HYPERINFLATION RALLY. The dollar is $HIT

Discussion in 'Economics' started by KINGOFSHORTS, Sep 16, 2009.

  1. They will stop printing money when they run out of trees.

    Jim Rogers.

    :)
     
    #11     Sep 16, 2009
  2. Mind boggling doesnt quite reach it ... 1.7 Trn in monetization is a pretty big wad.

    I guess (almost) everyone in the market is eyeballing how much theyll extend it to in their QE: the sequel.

    Anyway, until they stop "monetizing" huge sums of mbs on a weekly basis ( sep 3 to 9 : 18 Bn ) we will have more of what we are having ... the best nominal index recovery in the face of the worse economic recovery :D
     
    #12     Sep 16, 2009
  3. pitz

    pitz

    The banks are lending. They're lending to participants in the stock market who are driving it up, thus, eventually, making equity financing less expensive for businesses that want to grow.

    If the stock market had a reasonable P/E ratio for the past decade, ie: something like 25, you would have seen many new and productive businesses created, instead of money being dumped into real estate. Business owners re-invest their profits typically (hence, dividend rates are relatively low). Real estate owners, ie: the average joe sixpack, consumes any RE profits on useless junk from China.

    The only reason the RE bubble was able to inflate, anyways, was that nobody had any confidence in the stock market, or in business ownership more broadly, so they invested in RE, and in the debt of RE companies.

    Trust me, if the P/E of the markets (based on 5-year trailing earnings) is pumped up to 40-50 (ie: Dow 36,000!) -- you'll see lots of new and useful businesses created. IPO's will become alive again. Business owners will feel 'rich', and will start sharing some of the wealth, competing for the best and brightest college grads to grow their businesses even further.

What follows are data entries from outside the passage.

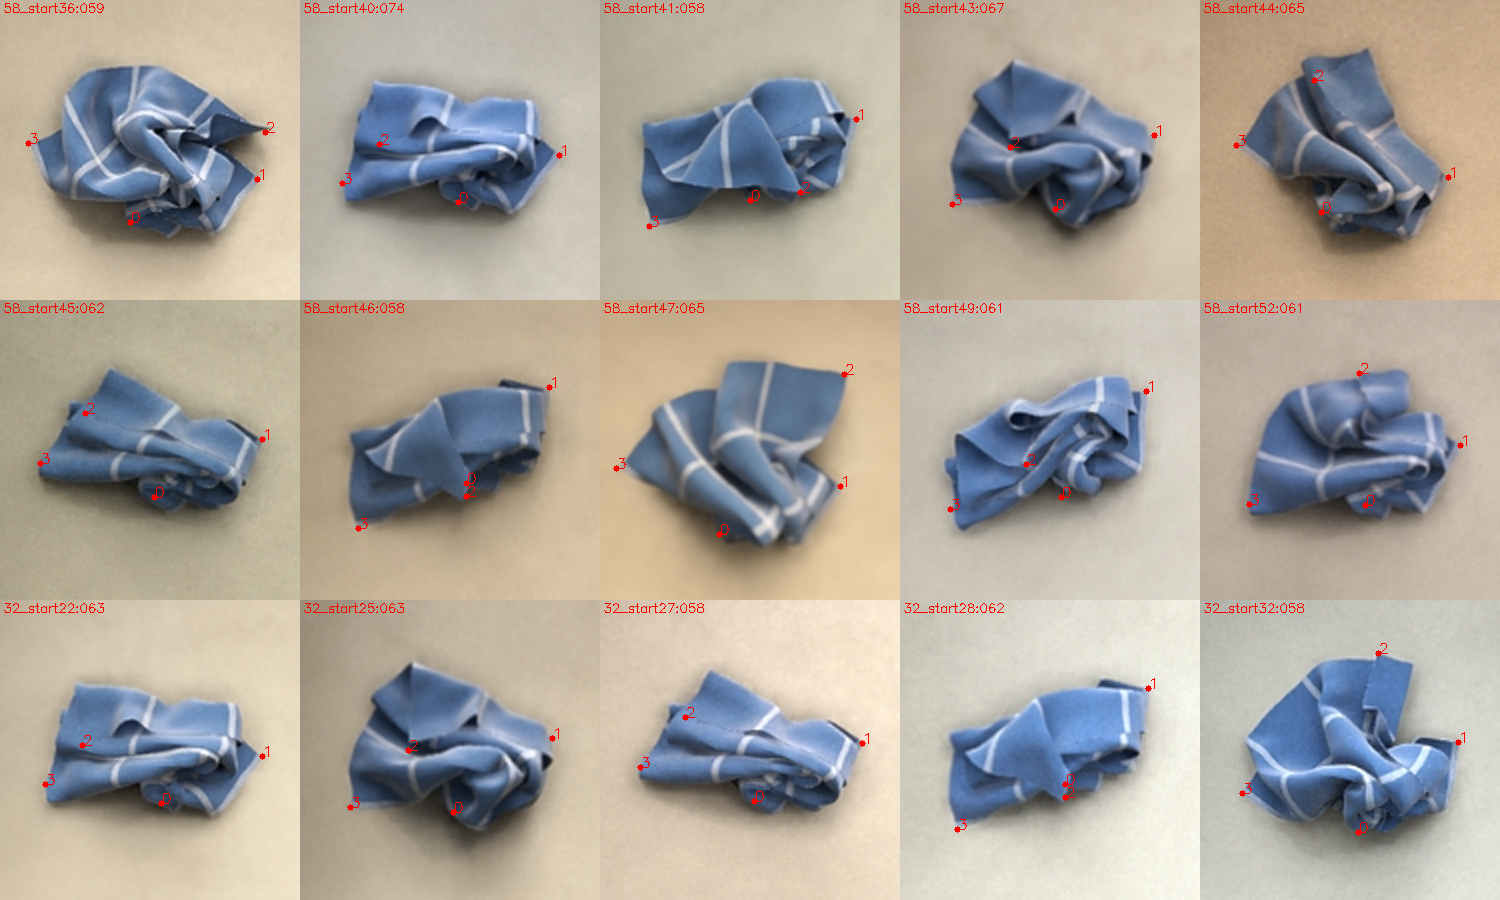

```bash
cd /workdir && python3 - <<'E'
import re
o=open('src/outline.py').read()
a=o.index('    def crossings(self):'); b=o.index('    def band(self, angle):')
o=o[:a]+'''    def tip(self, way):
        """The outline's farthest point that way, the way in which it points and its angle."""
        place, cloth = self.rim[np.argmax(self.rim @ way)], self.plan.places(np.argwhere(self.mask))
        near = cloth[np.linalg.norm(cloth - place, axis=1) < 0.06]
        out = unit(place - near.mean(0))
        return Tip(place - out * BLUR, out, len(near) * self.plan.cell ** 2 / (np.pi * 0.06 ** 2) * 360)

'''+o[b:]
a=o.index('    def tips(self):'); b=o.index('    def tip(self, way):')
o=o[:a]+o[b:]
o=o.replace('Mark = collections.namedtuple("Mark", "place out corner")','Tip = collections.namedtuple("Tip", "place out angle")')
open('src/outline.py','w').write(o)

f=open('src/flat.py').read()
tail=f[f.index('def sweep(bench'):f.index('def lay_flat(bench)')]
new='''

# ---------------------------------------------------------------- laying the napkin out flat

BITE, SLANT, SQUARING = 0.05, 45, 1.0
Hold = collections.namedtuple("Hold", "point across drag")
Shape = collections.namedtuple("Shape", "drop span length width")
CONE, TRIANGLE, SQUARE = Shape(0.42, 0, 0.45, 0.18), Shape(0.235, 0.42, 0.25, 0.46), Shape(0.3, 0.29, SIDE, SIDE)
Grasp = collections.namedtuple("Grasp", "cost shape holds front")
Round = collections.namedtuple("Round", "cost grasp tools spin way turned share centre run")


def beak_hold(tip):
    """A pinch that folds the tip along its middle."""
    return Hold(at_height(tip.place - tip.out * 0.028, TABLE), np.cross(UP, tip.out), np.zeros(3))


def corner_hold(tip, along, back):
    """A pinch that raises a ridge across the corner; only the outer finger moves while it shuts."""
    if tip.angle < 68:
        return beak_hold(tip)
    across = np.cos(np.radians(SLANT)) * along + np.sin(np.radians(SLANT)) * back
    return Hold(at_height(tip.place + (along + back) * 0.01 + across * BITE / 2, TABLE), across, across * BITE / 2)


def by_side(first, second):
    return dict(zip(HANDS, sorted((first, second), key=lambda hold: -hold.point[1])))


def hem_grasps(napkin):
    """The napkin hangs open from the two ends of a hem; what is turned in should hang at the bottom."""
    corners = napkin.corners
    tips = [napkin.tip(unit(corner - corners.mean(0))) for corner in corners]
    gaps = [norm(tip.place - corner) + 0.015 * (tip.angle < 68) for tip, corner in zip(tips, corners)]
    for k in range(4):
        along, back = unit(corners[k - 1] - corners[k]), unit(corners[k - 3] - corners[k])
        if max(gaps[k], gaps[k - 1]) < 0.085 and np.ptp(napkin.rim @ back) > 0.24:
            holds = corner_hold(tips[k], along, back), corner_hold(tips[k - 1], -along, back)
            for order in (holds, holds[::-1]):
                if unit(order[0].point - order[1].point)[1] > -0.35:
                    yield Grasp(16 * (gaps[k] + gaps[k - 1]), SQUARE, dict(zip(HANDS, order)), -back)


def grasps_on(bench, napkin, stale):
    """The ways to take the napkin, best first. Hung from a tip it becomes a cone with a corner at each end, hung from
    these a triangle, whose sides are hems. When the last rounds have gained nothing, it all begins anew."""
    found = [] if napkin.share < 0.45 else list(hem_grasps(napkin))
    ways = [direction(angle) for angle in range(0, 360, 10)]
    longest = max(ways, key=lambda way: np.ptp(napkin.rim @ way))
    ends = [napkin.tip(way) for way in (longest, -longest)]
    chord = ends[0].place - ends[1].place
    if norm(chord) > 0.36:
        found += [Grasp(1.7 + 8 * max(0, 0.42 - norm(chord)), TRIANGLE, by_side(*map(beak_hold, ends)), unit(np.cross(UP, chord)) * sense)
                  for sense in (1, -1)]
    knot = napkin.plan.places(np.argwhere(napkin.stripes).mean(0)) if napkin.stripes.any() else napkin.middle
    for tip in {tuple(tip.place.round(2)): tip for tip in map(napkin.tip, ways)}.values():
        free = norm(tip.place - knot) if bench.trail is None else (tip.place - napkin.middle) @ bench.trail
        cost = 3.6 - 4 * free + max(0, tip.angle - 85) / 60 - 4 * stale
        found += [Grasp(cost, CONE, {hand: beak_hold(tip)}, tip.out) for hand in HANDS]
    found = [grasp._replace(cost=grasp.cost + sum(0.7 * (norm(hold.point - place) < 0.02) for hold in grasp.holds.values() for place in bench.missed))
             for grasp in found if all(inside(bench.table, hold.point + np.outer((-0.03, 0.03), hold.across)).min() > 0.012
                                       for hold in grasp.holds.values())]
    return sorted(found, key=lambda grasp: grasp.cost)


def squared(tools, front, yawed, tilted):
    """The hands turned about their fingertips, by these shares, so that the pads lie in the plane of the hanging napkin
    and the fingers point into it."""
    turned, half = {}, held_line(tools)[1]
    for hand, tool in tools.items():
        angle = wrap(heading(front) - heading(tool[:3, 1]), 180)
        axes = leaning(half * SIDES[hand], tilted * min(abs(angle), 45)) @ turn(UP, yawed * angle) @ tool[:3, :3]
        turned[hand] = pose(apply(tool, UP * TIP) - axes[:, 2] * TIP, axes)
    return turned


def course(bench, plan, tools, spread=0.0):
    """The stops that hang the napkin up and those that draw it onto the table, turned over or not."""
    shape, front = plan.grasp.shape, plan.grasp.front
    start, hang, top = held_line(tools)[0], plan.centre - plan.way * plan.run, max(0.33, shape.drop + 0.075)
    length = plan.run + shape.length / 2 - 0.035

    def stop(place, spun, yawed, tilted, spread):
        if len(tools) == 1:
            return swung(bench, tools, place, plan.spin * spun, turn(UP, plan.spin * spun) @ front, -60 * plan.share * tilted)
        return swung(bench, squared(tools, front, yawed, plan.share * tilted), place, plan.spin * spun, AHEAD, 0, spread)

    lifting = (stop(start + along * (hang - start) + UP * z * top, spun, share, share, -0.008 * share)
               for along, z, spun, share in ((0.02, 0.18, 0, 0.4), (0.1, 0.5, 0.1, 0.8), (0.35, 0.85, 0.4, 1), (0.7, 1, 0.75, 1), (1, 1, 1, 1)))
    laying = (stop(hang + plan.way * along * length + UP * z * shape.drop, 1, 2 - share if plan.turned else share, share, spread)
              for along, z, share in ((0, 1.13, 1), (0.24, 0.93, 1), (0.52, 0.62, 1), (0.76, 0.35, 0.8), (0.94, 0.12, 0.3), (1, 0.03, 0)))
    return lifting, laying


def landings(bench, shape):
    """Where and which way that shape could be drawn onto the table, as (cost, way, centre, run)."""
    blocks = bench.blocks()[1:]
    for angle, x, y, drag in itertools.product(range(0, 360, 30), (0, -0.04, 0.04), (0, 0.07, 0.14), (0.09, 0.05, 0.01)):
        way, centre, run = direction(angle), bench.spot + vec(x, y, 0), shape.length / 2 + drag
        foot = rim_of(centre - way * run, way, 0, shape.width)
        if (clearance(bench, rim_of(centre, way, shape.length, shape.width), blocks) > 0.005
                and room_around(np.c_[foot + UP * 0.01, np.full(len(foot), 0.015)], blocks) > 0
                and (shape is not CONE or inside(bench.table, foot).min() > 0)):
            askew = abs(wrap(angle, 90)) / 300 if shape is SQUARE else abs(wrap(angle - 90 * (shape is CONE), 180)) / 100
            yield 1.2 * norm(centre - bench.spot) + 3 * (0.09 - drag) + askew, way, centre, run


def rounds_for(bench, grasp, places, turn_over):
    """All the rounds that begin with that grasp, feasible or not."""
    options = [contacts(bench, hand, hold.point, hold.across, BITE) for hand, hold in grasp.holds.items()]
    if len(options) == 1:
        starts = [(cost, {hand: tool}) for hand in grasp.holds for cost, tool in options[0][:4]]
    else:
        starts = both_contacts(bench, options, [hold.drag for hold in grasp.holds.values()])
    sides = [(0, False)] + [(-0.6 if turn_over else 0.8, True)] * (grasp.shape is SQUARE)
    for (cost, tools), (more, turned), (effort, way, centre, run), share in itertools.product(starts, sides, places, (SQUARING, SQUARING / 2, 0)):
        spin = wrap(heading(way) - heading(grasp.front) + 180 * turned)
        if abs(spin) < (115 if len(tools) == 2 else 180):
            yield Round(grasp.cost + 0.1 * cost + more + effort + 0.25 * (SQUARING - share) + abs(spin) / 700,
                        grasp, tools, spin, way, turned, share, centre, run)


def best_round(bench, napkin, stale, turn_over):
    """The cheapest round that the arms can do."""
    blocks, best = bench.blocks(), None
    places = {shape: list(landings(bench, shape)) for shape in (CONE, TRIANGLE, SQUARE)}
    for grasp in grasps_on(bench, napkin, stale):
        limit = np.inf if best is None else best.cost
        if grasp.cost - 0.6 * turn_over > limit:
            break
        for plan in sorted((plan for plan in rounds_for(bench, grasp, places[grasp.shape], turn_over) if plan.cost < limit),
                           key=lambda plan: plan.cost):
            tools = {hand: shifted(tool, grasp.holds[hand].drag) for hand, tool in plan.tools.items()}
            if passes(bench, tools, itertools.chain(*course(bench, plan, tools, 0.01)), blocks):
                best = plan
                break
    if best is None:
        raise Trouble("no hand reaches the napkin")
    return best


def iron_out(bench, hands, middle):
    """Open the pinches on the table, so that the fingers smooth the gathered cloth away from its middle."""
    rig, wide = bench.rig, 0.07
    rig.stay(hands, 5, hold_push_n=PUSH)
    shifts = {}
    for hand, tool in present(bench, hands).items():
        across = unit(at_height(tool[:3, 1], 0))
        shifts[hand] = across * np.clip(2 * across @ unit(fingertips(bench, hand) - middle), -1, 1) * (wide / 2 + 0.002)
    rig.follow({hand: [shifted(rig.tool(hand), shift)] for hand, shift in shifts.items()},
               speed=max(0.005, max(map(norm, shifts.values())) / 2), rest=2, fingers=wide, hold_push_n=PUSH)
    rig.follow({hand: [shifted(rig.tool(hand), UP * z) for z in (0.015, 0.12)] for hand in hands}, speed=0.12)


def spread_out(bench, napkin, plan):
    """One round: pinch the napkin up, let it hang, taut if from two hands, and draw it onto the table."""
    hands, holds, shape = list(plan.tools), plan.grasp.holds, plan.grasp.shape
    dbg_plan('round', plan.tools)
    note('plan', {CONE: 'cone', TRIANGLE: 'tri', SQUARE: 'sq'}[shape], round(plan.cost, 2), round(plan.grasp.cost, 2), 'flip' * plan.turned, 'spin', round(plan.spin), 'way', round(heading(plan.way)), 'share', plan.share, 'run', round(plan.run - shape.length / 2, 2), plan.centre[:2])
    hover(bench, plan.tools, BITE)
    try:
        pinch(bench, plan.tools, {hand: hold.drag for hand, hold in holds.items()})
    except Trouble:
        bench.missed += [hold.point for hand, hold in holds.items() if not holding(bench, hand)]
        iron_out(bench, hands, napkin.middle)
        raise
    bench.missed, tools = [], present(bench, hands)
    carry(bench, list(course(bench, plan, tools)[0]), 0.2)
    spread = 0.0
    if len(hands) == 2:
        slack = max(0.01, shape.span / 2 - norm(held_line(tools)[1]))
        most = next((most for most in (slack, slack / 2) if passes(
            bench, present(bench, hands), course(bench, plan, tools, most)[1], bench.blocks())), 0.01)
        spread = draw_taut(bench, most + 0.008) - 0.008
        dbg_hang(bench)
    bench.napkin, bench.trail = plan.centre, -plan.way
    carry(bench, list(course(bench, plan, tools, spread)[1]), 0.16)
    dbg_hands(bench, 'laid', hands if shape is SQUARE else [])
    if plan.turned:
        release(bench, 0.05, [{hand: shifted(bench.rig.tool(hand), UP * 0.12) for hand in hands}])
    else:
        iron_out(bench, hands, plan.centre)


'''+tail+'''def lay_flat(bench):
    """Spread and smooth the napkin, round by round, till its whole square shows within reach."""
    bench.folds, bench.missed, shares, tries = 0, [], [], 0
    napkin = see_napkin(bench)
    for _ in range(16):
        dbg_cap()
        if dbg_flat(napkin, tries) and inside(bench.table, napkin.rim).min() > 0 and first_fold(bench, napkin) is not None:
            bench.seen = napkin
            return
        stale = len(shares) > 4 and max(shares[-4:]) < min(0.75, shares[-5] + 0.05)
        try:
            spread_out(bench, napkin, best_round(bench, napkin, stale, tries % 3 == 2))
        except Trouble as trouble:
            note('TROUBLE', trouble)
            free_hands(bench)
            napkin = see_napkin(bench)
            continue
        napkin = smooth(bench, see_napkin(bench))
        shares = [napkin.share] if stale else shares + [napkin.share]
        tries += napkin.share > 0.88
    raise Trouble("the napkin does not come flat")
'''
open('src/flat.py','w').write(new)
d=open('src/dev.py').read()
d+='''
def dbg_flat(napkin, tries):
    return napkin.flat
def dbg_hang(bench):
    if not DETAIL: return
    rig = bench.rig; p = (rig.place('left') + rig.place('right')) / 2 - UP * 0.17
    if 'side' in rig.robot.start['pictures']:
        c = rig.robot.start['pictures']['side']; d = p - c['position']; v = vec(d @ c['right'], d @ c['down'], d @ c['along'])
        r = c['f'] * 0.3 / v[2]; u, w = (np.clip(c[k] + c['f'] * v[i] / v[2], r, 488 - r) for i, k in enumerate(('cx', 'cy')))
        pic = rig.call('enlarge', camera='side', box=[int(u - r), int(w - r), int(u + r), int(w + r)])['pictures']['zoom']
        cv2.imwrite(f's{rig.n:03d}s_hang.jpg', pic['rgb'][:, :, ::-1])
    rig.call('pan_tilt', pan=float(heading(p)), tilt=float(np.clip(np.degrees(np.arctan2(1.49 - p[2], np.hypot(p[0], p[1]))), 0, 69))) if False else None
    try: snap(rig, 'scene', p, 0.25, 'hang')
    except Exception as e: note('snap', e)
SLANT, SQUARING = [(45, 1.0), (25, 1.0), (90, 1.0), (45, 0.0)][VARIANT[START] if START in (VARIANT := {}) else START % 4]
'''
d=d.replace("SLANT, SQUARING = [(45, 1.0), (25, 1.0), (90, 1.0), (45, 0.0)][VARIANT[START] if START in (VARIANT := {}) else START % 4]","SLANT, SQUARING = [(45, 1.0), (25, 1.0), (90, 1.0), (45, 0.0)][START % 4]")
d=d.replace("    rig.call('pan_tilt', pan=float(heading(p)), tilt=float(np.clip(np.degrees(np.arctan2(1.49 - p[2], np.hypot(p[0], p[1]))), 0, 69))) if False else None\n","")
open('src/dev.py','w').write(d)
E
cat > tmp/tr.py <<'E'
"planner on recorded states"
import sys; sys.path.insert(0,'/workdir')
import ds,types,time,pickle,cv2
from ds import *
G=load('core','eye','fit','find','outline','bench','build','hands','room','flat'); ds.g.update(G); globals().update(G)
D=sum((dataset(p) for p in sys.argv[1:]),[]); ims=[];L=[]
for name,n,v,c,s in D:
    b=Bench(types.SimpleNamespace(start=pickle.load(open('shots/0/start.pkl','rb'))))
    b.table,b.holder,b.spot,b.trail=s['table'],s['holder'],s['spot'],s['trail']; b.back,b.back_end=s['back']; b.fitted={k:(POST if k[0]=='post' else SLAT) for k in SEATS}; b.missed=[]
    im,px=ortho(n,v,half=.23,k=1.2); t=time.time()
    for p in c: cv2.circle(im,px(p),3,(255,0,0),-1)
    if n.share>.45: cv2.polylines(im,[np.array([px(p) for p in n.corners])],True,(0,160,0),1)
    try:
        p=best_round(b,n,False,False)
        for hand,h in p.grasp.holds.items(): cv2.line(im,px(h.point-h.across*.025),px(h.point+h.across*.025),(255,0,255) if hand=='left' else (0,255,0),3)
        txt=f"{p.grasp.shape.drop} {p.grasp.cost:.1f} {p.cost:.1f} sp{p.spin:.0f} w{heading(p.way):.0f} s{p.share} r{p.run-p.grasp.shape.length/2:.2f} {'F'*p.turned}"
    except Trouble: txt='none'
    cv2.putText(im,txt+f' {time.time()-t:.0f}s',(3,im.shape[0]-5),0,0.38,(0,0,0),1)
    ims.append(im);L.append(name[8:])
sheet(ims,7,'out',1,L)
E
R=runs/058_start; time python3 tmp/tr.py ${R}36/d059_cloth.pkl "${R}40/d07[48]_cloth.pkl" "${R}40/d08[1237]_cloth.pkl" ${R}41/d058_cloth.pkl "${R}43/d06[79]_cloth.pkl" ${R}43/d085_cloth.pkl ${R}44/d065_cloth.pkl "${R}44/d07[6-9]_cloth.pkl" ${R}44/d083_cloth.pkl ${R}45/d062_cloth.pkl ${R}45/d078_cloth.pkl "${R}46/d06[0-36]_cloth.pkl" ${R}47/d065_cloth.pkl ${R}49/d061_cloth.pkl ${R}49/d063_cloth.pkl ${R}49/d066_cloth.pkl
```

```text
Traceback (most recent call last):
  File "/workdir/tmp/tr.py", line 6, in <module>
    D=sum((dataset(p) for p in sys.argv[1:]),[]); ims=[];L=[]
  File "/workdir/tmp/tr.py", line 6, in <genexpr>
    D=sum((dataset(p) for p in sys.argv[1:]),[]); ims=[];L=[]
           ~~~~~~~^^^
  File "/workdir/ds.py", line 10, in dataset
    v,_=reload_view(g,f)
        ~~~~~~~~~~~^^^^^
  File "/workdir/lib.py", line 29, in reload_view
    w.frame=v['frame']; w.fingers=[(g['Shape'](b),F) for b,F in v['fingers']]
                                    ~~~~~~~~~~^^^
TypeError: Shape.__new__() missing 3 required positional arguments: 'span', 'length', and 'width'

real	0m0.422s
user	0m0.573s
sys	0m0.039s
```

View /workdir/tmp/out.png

    Overly tight business credit, and overly loose consumer credit is the huge problem here. It will be at least a decade before 'consumer' lending comes back -- but properly capitalized businesses, with sustainable business models, right now, can borrow at <1% right now, with ease, and are just cleaning up.
     
    #13     Sep 16, 2009
  4. wmb

    wmb

     
    #14     Sep 16, 2009
  5. "Hyperinflation" LOL....good grief what is it with you people. On one hand we have the deflation the end is nigh crowd. And now that it's becoming most obvious (to most) that the U.S. is fighting its way out of Recession the hyperinflation crowd gains a voice.

    Is there a contest of which I'm not aware that pays off on the "greatest most asinine headline?"
     
    #15     Sep 16, 2009
  6. I don't know about hyperinflation, but inflation for sure, buy commodities, buy a house.
     
    #16     Sep 16, 2009
  7. All this inflation talk really assumes a robust global recovery.

    You're premature (at best). You're far, far worse (at worst).
     
    #17     Sep 16, 2009
  8. Arnie

    Arnie

    In your scenario, wouldn't prices have to come down? If workers pay can't keep up, how can they maintain the same level of buying? Less buying, less demand, prices would come down, no?
     
    #18     Sep 16, 2009
  9. As a land guy. Do you want to be early or late?

     
    #19     Sep 16, 2009
  10. If you think, economics is the only driving force for inflation, you have no idea. Imagine the following scenario:

    - GDP, lending slowly begins to recover
    - CPI/PPI rise
    - Central Banks around the globe now would need to raise rates.
    But guess, they will not.
    They will keep rates at zero levels for years, no matter what the economy does, in order not to endanger fiscal stability for the government(s).

    This alone will spur an inflation spiral.